Nyatanya, langkah itu tidak sendiri. Tangan kanannya menyeret sesuatu. Meninggalkan jejak besar. Mantel hitamnya tidak membuat tubuhnya basah. Namun wajahnya penuh akan air, juga noda.

Kaki berbalut sepatu putih itu terus berlari. Menerjang pekatnya hutan tanpa takut.

Kepakan sayap burung terdengar. Ia memberhentikan langkahnya. Mata hitam tajamnya menyorot sekitar dingin. Didepannya ada tanah tidak terlalu luas. Dikelilingi pohon-pohon yang tidak terlalu tinggi. 

Ia melepaskan apa yang ada ditangannya. Melangkah menuju ketengah. Tangannya mengeluhkan belati kecil dari saku jas hujannya. Ia menunduk.

Dengan belati ia menggores tanah basah itu. Membuat sebuah lingkaran dengan bintang ditengahnya. Lalu lima bintang kecil di bagian kosong lingkaran. Dengan bulan sabit ditengah bintang besar.

Selesai ia lantas bangkit. Mengambil sesuatu dari kantungnya. Sebuah serbuk berwarna abu-abu. Ia menaburkannya mengikuti pola lingkaran yang dirinya gambar.
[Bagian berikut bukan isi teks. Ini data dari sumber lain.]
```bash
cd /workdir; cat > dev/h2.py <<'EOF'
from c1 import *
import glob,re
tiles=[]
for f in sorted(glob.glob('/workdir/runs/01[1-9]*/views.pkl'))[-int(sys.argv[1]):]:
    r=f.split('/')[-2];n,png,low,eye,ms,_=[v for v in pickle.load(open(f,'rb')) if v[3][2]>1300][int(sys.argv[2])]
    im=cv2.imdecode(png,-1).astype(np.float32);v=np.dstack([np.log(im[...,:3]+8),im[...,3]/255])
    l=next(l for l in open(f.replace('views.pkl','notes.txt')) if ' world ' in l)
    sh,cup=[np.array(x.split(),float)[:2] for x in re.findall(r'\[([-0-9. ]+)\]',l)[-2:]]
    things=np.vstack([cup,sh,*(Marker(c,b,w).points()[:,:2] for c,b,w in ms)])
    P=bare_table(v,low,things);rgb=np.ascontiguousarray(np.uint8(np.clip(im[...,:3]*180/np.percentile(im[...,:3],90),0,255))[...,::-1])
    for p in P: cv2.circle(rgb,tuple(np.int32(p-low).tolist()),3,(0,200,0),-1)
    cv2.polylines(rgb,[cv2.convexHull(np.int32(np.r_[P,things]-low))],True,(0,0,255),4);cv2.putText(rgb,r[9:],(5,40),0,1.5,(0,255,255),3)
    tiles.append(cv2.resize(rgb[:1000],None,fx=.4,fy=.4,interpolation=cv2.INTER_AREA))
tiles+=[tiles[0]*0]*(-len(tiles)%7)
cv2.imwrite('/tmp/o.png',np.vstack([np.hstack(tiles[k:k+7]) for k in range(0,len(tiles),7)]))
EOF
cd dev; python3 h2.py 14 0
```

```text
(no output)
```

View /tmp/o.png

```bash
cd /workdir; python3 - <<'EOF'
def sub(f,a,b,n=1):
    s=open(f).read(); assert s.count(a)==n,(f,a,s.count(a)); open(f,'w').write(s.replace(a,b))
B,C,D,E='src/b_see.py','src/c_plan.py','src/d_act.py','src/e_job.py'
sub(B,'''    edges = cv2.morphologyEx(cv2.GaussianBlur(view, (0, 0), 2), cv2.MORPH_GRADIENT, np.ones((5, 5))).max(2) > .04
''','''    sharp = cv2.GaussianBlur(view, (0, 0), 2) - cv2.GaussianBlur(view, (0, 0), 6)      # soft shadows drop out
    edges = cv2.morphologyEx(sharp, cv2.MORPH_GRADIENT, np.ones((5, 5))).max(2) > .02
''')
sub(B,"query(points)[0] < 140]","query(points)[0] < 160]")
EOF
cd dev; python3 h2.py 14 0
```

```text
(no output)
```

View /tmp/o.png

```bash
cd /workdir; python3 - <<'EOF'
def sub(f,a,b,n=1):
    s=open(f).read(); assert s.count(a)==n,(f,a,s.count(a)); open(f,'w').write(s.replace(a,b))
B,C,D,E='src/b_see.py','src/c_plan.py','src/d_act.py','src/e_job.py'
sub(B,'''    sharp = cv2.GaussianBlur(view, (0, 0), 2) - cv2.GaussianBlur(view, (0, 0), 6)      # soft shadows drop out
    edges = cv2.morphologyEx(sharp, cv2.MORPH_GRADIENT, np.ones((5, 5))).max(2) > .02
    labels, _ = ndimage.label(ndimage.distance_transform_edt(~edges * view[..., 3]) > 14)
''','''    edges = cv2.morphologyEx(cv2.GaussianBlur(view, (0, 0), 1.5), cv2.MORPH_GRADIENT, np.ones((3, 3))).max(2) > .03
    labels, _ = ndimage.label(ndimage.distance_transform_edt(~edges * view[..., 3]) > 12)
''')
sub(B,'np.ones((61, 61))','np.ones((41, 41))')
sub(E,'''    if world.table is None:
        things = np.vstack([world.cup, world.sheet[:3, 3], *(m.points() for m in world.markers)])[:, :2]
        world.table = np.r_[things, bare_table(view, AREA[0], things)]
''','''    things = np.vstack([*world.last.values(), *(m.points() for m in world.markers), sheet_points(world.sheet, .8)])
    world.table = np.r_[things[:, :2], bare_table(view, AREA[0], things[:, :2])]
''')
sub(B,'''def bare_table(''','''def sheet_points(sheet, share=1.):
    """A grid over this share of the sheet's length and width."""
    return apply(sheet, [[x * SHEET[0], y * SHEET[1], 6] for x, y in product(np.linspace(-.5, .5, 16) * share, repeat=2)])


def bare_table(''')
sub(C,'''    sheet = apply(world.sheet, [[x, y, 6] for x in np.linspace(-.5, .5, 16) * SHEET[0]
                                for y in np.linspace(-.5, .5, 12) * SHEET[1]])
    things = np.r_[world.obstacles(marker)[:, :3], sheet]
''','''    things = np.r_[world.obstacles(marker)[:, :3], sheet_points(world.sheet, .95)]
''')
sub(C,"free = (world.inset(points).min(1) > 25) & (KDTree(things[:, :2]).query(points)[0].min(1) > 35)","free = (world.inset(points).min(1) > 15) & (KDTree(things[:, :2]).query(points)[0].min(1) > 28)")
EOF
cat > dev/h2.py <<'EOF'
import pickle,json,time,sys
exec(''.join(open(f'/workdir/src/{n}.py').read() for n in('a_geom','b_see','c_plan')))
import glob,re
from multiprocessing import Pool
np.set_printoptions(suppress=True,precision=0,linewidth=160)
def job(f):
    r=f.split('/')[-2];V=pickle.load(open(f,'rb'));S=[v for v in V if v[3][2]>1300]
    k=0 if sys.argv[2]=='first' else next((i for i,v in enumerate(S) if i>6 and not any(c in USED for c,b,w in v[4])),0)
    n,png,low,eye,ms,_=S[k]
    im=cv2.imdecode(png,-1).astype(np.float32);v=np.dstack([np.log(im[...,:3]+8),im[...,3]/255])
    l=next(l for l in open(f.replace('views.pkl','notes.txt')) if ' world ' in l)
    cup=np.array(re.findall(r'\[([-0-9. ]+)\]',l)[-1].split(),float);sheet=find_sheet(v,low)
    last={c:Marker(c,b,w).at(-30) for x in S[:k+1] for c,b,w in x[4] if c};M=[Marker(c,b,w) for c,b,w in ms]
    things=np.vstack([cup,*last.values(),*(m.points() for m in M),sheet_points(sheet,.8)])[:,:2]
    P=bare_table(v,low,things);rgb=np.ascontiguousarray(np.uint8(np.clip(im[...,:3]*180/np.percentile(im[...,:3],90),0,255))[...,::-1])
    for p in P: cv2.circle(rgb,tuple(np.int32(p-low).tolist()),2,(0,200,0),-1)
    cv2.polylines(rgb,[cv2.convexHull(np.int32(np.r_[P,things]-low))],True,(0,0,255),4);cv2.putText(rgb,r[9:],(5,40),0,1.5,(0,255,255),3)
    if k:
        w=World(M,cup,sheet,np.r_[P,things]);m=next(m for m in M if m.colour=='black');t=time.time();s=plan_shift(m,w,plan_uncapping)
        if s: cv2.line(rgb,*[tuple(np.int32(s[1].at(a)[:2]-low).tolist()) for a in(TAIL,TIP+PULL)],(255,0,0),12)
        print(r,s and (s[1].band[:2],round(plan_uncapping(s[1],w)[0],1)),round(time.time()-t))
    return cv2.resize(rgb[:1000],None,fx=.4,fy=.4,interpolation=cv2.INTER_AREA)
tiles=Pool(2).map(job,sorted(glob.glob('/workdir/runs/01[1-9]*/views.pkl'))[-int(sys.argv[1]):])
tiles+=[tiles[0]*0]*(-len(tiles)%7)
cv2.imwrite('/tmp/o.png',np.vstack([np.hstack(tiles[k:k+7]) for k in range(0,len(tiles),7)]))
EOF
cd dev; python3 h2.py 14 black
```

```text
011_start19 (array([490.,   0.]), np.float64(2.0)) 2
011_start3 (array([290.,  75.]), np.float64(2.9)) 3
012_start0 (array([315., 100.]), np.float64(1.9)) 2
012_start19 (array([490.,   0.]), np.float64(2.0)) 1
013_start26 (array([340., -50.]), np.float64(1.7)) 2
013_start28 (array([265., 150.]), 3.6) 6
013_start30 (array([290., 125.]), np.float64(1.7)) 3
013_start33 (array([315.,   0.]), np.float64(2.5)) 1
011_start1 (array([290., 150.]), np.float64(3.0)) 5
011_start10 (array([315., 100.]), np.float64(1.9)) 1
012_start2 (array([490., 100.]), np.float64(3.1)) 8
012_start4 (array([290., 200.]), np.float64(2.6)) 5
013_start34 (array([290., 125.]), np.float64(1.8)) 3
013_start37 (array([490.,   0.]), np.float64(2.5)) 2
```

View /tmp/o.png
Langkahnya pun mendekat pada apa yang ia bawa tadi. Seorang mayat, bukan. Sosok itu masih bernafas. Sosok lelaki dengan paras. Cukup muda?

Membawa pada pola yang ia gambar. Meletakkan sosok itu pada tengah bintang. Sesuai dengan setiap sudut bintang. Kepala, kedua tangan, dan kedua kaki. Lantas ia berjongkok tepat diatas kepala sosok itu.

Belati kecilnya ia genggam dengan kedua tangan seolah berdoa. Namun ujung benda itu mengarah kebawah.

Bibir tipisnya bergumam. Melantunkan sesuatu nada. Maniknya terpejam erat. Perlahan cahaya oranye ke merahan muncul. Mengikuti pola dibawah kakinya.

Gambar itu bersinar. Perlahan maniknya pun terbuka. Bola matanya menjadi hitam. Tatapannya pun kosong. Lalu tangannya bergerak cepat mengayun kebawah.

"Ahrgg.."

**

Sesak dan berat. Netra yang terpejam perlahan terbuka. Namun detik berikutnya ia mematung.

"Shutt.."

Sosok berwajah pucat tepat didepan wajahnya. Tangan dingin itu membekap mulutnya lembut. Manik gelapnya menatap dalam dan kosong. Perlahan tangan lain menyentuh pipinya.

Lalu sebuah usapan dari kening turun. Memintanya untuk terpejam. Seolah mantra, ia terpejam dan kembali lelap.

.
.
.

"Kamu ngapain disini?"

"Aku mau temani Kakak."

"Tapi kakak sudah ada teman, itu dia."

"Tapi aku enggak punya teman."

"..."

"Kakak? Apa boleh aku jadi teman Kakak?"

"Kakak mau ikut aku? Aku punya mainan banyak. Di sana tempatnya juga bagus."

"Tapi Kakak enggak bisa tinggalin teman Kakak sendiri."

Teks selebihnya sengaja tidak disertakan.